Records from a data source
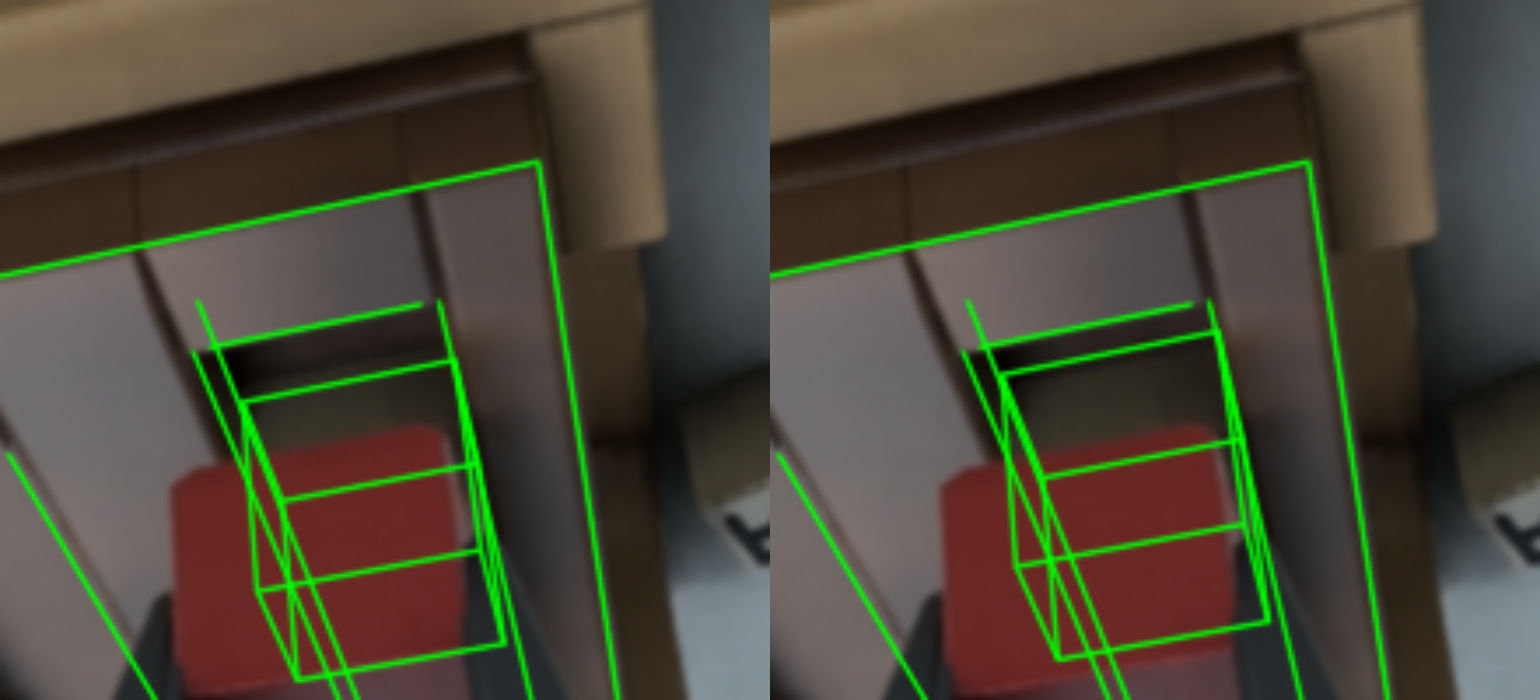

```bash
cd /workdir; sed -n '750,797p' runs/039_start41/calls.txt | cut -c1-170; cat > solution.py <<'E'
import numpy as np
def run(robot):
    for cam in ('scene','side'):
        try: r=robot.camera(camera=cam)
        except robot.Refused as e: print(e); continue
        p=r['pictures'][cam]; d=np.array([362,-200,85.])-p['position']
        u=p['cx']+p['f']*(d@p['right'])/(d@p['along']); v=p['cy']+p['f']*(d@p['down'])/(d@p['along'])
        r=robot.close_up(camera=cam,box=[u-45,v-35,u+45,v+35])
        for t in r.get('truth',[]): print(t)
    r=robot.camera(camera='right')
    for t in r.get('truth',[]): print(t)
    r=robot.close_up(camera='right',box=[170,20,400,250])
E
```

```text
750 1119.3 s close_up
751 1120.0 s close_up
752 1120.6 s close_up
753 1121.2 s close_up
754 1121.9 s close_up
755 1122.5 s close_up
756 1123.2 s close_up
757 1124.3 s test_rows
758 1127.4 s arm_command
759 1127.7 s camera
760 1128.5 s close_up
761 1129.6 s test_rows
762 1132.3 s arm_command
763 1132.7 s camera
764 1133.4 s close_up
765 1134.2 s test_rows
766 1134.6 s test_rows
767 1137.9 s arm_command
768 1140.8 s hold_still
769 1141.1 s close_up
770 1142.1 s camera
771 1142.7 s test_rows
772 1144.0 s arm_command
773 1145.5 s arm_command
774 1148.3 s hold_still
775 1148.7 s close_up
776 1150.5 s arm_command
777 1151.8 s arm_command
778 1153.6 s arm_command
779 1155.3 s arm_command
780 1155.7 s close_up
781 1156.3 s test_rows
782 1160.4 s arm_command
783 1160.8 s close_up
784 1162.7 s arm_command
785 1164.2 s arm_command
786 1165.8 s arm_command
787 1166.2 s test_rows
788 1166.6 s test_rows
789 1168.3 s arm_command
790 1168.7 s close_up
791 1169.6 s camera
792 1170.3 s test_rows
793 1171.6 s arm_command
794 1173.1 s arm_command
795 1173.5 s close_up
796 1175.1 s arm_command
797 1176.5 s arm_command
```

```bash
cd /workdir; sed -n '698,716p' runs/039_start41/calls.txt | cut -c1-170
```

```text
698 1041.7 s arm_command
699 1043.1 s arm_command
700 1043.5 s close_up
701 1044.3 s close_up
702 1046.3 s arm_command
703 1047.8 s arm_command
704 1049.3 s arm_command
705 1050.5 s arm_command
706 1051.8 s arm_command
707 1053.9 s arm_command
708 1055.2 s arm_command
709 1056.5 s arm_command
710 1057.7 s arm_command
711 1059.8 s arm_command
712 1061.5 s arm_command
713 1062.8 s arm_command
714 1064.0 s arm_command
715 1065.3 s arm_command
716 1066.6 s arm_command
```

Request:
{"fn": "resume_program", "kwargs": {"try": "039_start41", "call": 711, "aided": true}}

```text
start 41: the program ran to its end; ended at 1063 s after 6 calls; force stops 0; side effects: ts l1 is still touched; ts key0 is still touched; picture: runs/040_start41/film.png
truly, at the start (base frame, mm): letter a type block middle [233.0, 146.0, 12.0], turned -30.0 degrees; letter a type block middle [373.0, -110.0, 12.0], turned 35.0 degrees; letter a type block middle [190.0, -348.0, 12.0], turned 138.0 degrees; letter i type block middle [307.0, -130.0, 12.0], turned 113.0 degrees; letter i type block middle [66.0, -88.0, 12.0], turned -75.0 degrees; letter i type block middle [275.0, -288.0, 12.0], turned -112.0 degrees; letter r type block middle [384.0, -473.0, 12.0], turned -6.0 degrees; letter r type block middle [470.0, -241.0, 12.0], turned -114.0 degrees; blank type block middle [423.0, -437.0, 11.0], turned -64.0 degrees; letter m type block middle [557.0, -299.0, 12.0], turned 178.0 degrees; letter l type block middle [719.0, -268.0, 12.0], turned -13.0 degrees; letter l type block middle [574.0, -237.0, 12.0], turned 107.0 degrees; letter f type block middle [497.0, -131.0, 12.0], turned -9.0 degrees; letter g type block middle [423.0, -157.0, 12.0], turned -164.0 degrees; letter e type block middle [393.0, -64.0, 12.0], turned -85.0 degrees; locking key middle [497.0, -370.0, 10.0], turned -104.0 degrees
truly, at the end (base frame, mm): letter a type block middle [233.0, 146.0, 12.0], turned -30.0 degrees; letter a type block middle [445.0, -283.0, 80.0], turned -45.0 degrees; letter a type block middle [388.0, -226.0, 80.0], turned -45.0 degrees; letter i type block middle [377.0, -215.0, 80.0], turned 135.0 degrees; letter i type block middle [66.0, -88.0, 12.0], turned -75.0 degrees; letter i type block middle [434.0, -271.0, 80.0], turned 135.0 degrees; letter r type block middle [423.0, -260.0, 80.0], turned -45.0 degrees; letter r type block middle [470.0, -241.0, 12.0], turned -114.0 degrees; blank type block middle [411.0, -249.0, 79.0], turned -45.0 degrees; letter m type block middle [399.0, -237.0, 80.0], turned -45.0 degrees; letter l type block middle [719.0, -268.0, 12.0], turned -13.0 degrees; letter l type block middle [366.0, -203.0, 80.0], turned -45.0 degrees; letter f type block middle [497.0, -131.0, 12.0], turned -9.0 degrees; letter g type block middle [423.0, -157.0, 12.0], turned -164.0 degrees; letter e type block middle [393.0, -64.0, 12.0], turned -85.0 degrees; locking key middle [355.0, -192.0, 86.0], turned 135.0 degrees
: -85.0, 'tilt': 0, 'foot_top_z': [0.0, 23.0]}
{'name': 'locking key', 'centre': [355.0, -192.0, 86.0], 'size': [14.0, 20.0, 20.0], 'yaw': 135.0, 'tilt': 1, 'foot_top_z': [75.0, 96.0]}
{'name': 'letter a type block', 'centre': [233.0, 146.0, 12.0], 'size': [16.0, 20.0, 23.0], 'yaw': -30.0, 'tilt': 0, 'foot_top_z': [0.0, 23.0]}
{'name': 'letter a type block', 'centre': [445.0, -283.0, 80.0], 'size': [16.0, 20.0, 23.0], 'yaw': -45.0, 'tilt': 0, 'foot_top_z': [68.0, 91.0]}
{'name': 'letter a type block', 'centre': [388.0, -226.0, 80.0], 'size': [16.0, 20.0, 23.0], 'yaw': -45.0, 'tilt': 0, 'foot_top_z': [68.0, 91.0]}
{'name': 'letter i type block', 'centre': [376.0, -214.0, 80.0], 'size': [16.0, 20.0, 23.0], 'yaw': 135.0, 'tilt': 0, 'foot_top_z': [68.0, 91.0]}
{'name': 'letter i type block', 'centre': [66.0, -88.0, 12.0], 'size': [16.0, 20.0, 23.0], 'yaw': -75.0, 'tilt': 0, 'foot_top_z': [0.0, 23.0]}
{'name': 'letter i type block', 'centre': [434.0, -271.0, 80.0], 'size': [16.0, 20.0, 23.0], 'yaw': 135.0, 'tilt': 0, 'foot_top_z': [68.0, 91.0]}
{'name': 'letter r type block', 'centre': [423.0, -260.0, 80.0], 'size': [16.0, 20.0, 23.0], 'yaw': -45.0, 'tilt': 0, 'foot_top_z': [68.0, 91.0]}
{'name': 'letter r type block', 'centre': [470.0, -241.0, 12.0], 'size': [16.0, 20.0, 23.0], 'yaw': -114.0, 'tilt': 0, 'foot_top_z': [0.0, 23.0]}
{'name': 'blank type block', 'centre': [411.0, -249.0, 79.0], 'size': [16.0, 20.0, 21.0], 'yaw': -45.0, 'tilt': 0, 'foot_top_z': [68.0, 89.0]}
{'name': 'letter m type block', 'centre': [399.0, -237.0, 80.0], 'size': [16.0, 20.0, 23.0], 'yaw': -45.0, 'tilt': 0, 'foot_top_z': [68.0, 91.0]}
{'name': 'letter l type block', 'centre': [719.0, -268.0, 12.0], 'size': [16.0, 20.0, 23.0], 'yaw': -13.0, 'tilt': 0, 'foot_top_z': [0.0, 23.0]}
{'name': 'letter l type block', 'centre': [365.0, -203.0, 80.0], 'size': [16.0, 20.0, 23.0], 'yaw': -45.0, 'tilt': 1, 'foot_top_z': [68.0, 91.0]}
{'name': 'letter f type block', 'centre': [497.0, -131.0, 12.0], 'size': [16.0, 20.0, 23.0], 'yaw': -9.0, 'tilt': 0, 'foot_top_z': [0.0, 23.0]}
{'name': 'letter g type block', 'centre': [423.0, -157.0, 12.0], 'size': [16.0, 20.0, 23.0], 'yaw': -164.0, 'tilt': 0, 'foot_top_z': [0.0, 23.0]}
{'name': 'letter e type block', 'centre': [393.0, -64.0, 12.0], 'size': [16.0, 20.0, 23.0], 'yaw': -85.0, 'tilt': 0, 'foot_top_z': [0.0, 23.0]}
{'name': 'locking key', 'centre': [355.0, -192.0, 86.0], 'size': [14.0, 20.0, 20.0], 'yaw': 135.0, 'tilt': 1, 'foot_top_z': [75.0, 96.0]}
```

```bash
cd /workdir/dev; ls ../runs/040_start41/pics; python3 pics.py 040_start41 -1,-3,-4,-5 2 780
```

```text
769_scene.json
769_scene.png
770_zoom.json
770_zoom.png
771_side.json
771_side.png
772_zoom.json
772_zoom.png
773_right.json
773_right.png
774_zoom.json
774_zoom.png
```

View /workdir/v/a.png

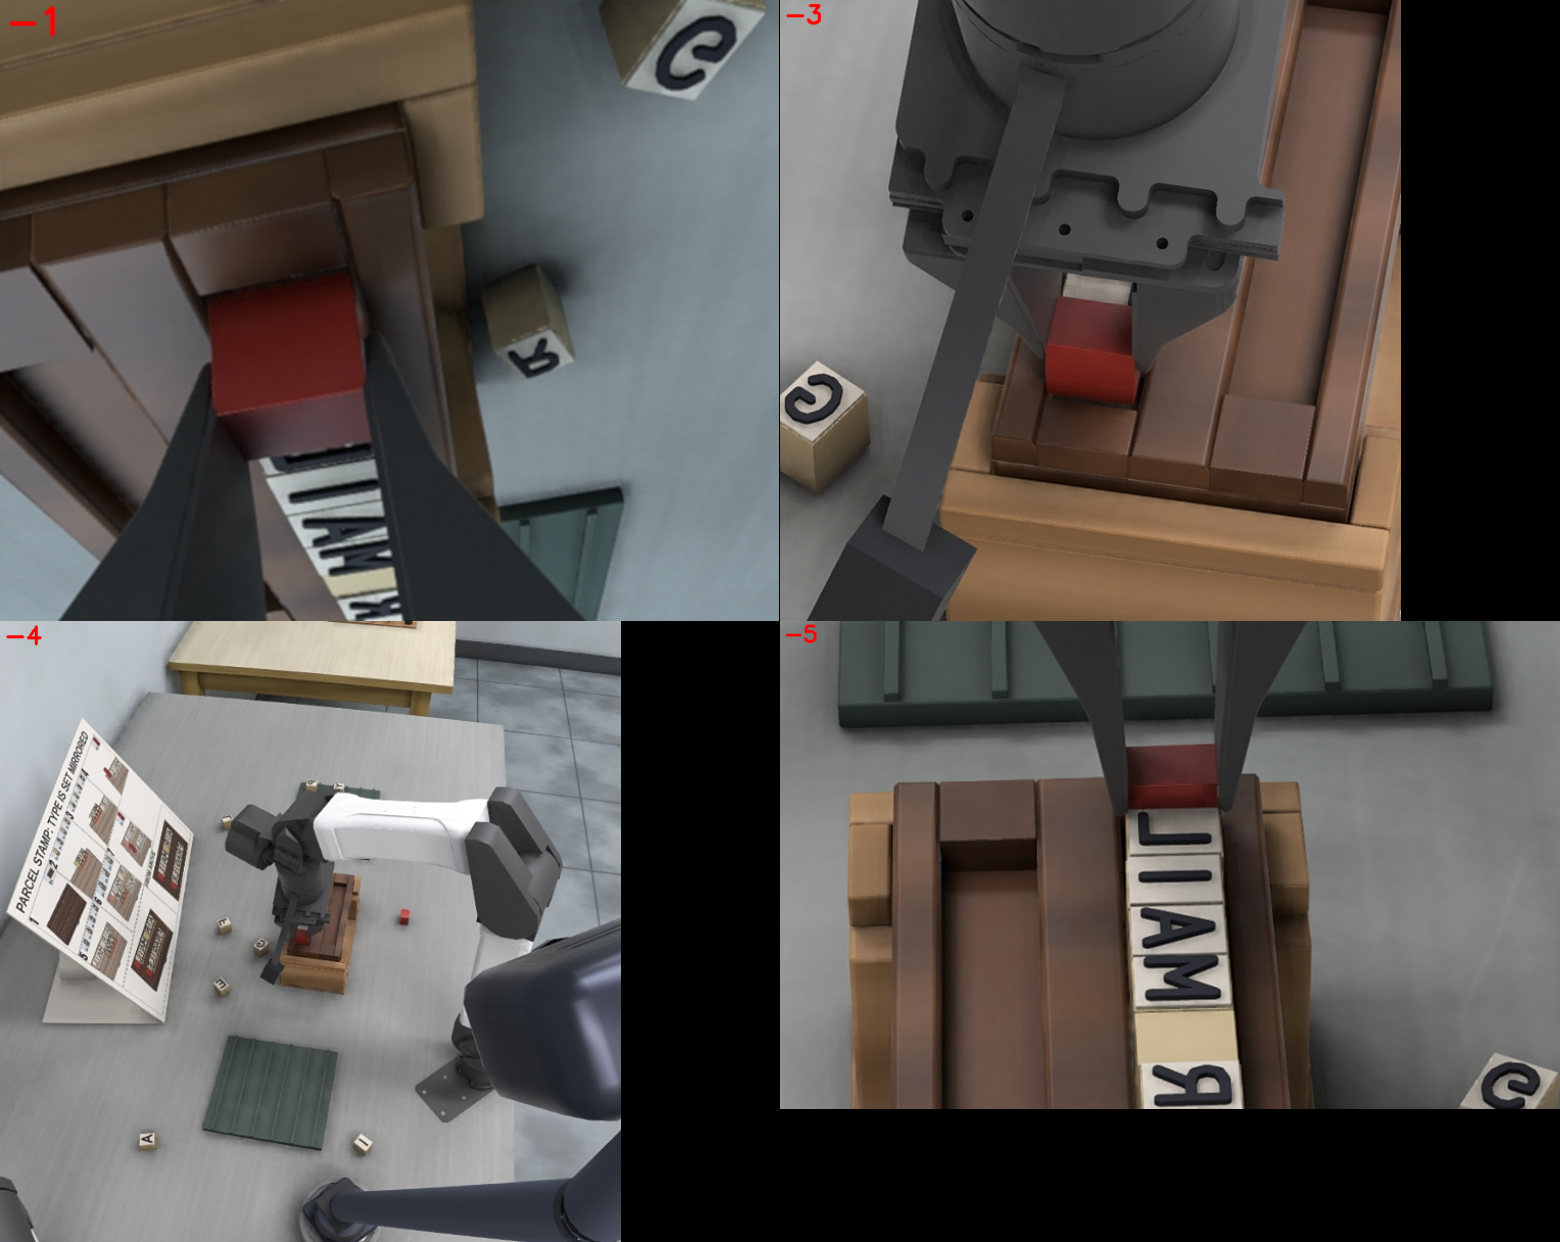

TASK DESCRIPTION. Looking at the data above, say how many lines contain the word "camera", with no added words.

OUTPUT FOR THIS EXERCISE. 8